O Presidente-celebridade

Marcelo vulgarizou até o exercício do poder presidencial de magistratura de influência. Este talvez tenha sido o aspecto em que inovou a interpretação e o desempenho dos poderes constitucionais do Presidente.

o primeiro ano enquanto Presidente da República, Marcelo Rebelo de Sousa foi claríssimo nos seus objectivos políticos: salvaguardar que não haja campo para que ninguém lhe possa apontar responsabilidades por não ter colaborado para uma situação política estável, caso venha a correr mal a inédita solução governativa minoritária apoiada numa maioria parlamentar de esquerda.

A transparência com que cumpriu a sua função de Presidente foi absoluta. Desde o primeiro dia, mostrou ao que vinha. E disse-o de forma quotidiana, falando mesmo várias vezes ao dia, numa atitude assumida de banalização do estatuto de primeiro órgão de soberania, vulgarizando até o exercício do poder presidencial de magistratura de influência. Este talvez tenha sido o aspecto em que inovou a interpretação e o desempenho dos poderes constitucionais do Presidente.

Fê-lo, como tem sido explicado até pelo próprio, para esvaziar crispações políticas que estavam ao rubro no momento em que tomou posse, quando era imensamente contestada a aposta de António Costa numa leitura constitucional que dá ao Parlamento o poder de ser o detentor da legitimidade eleitoral e ao Governo o direito de viver apenas da legitimidade parlamentar.

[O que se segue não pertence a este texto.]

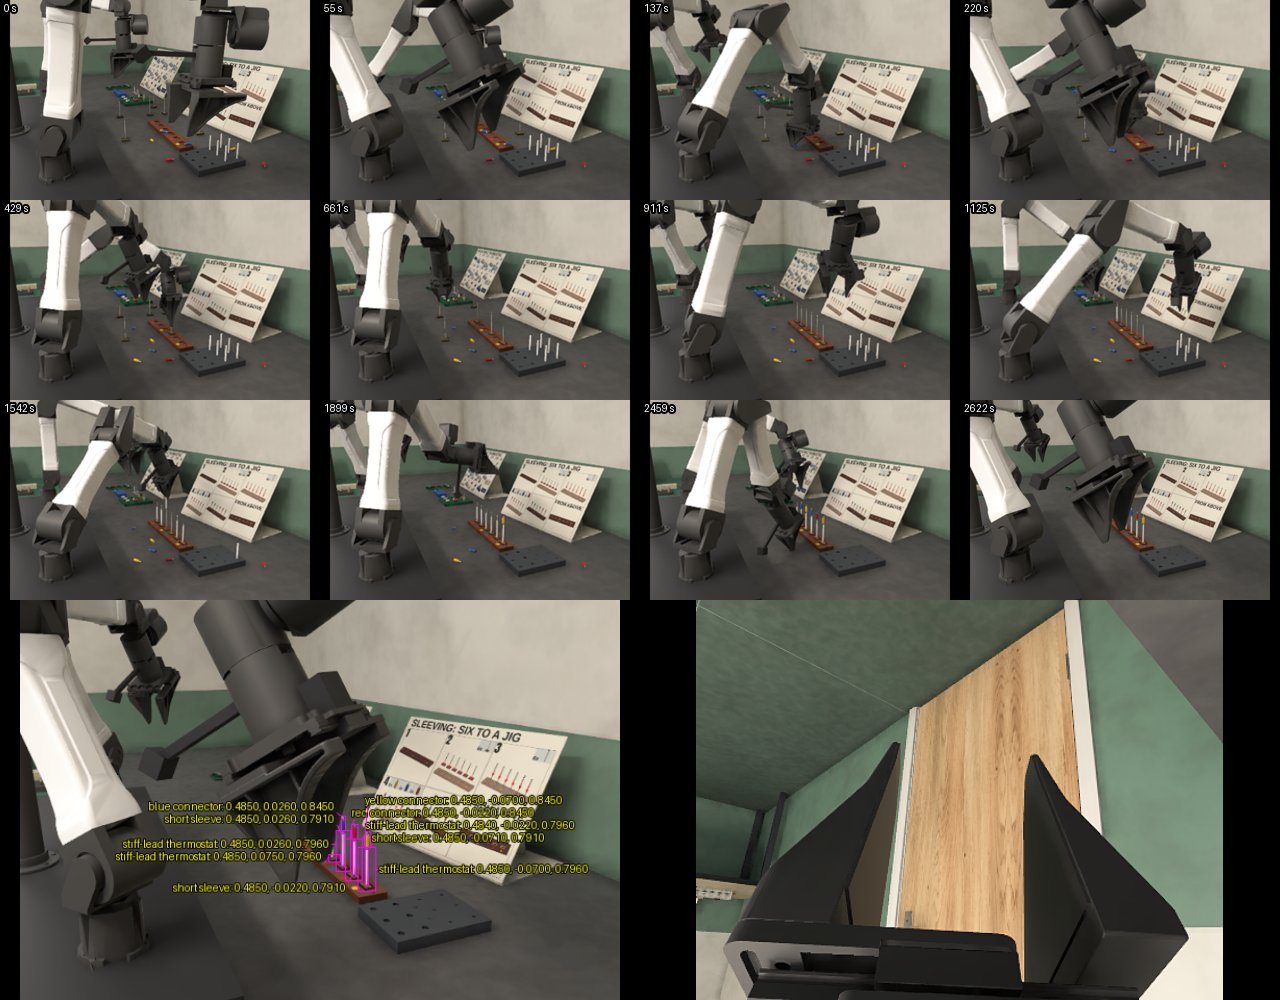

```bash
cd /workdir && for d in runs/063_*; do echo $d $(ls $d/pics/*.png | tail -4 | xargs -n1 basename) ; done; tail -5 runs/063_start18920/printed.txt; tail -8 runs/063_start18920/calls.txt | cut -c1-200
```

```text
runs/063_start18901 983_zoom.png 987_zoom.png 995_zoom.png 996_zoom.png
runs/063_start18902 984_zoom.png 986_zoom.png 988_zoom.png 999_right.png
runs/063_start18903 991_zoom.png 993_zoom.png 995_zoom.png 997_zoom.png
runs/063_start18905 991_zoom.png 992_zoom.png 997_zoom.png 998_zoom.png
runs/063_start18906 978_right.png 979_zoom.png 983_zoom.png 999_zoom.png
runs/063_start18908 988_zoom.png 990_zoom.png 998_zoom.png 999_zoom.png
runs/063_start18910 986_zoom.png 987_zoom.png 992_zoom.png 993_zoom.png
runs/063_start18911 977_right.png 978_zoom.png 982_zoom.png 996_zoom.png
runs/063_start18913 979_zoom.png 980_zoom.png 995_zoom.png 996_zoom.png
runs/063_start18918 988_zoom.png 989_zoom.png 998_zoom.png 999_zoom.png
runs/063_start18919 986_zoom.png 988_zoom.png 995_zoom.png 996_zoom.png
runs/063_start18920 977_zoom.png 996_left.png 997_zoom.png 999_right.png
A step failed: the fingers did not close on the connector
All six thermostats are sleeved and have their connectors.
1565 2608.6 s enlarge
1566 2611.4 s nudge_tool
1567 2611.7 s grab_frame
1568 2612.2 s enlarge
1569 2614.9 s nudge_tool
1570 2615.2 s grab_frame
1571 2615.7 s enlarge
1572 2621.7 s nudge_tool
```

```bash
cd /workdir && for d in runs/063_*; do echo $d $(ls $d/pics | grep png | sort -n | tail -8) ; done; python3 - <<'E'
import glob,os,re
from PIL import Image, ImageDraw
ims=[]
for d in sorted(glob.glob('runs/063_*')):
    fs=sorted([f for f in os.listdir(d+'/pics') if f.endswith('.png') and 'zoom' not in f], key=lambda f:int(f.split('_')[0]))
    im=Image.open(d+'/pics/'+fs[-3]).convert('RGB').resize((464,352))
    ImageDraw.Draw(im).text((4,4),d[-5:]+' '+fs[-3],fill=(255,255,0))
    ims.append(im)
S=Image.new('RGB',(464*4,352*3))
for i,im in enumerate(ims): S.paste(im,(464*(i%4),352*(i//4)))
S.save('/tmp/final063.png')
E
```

Marcelo fê-lo, porém, de uma forma própria, sobre a qual não colhem interpretações do seu desempenho que o aproximam de Mário Soares. A começar pelo facto básico de que decorreram 30 anos desde que Soares entrou de Belém e 25 anos do fim do seu primeiro mandato. O país é outro, a forma de fazer política mudou, a relação entre a os políticos e as pessoas transformou-se radicalmente. São mundos diferentes aqueles em que Marcelo é Presidente e em que Soares o foi.

Naturalmente, ambos são políticos e, como tal, há objectivos políticos expressos no exercício do mandato presidencial. Soares geriu os seus dois mandatos na relação de forças com o seu último grande adversário político, Cavaco Silva. Primeiro para ganhar o seu apoio, depois para tentar contribuir para a sua queda. O que Marcelo mostrou, até agora, foi o objectivo político claro de não deixar dúvidas de que não será pela sua acção que o Governo se pode queixar de falhar. Pelo contrário: às vezes, até exagera na forma como anda com António Costa ao colo. E vai condicionando o PS a apoiar a sua recandidatura.

É, além disso, clara a diferença de personalidade e de estatuto entre ambos. Soares era de outra geração. Moldado em outro aço. Quando foi o 25 de Abril, raiava os 50 anos. Possuía um currículo de figura política de primeiro plano. Era já um líder. Nascera e vivera politicamente num outro Portugal, num Portugal do antigo regime, em que a estratificação social e as relações sociais eram radicalmente diversas das de hoje.

Daí que a relação que estabelecia com o povo — como então se chamava ao que hoje se chama pessoas — fosse sempre a de um "grande Senhor". Era recebido pelo povo com um respeito antigo, venerando e admirador. Comportava-se com altivez, embora soubesse "descer", escutar e falar com o povo — como só vi, ainda que com outra dimensão, em Krus Abecasis. Mas o povo nunca deixava de o ver como um "grande Senhor", mesmo quando o contestava. Muito longe da relação de "afectos" que Marcelo escolheu estabelecer com a população.

Marcelo comporta-se e é aceite como um companheiro. É visto e está perante os outros como um igual. Contribui para essa proximidade, não só o novo mundo e o novo Portugal em que vivemos, mas também a vivência do cristianismo que lhe é peculiar.

Determinante, porém, na relação que estabelece com as pessoas é o facto de ter sido eleito Presidente enquanto celebridade da sociedade-espectáculo. Mais do que pelo seu percurso político, que está apenas na memória de alguns, Marcelo é a celebridade televisiva que todos tiveram perto de si, semanalmente, através da TV. É um político de uma nova era. É o Presidente-celebridade.